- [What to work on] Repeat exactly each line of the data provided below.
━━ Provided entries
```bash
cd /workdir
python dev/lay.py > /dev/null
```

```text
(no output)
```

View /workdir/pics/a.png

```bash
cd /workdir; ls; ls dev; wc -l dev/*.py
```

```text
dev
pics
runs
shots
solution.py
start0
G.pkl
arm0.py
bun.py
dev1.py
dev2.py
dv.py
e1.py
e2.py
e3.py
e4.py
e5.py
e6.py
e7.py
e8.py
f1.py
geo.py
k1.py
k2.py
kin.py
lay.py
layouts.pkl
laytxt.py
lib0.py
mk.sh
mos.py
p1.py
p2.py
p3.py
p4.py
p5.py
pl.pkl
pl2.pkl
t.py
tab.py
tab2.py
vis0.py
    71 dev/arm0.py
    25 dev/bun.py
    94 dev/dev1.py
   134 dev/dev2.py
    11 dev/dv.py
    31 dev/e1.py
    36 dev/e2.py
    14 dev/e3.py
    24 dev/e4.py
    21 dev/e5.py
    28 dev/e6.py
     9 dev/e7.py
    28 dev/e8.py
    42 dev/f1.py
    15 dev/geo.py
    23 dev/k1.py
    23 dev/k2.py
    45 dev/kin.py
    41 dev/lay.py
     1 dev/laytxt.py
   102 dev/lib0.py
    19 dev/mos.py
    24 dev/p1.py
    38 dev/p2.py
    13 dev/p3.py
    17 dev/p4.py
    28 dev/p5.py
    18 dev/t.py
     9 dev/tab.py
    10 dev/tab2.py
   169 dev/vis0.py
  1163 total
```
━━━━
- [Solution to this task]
```bash
cd /workdir
python dev/lay.py > /dev/null
```

```text
(no output)
```

View /workdir/pics/a.png

```bash
cd /workdir; ls; ls dev; wc -l dev/*.py
```

```text
dev
pics
runs
shots
solution.py
start0
G.pkl
arm0.py
bun.py
dev1.py
dev2.py
dv.py
e1.py
e2.py
e3.py
e4.py
e5.py
e6.py
e7.py
e8.py
f1.py
geo.py
k1.py
k2.py
kin.py
lay.py
layouts.pkl
laytxt.py
lib0.py
mk.sh
mos.py
p1.py
p2.py
p3.py
p4.py
p5.py
pl.pkl
pl2.pkl
t.py
tab.py
tab2.py
vis0.py
    71 dev/arm0.py
    25 dev/bun.py
    94 dev/dev1.py
   134 dev/dev2.py
    11 dev/dv.py
    31 dev/e1.py
    36 dev/e2.py
    14 dev/e3.py
    24 dev/e4.py
    21 dev/e5.py
    28 dev/e6.py
     9 dev/e7.py
    28 dev/e8.py
    42 dev/f1.py
    15 dev/geo.py
    23 dev/k1.py
    23 dev/k2.py
    45 dev/kin.py
    41 dev/lay.py
     1 dev/laytxt.py
   102 dev/lib0.py
    19 dev/mos.py
    24 dev/p1.py
    38 dev/p2.py
    13 dev/p3.py
    17 dev/p4.py
    28 dev/p5.py
    18 dev/t.py
     9 dev/tab.py
    10 dev/tab2.py
   169 dev/vis0.py
  1163 total
```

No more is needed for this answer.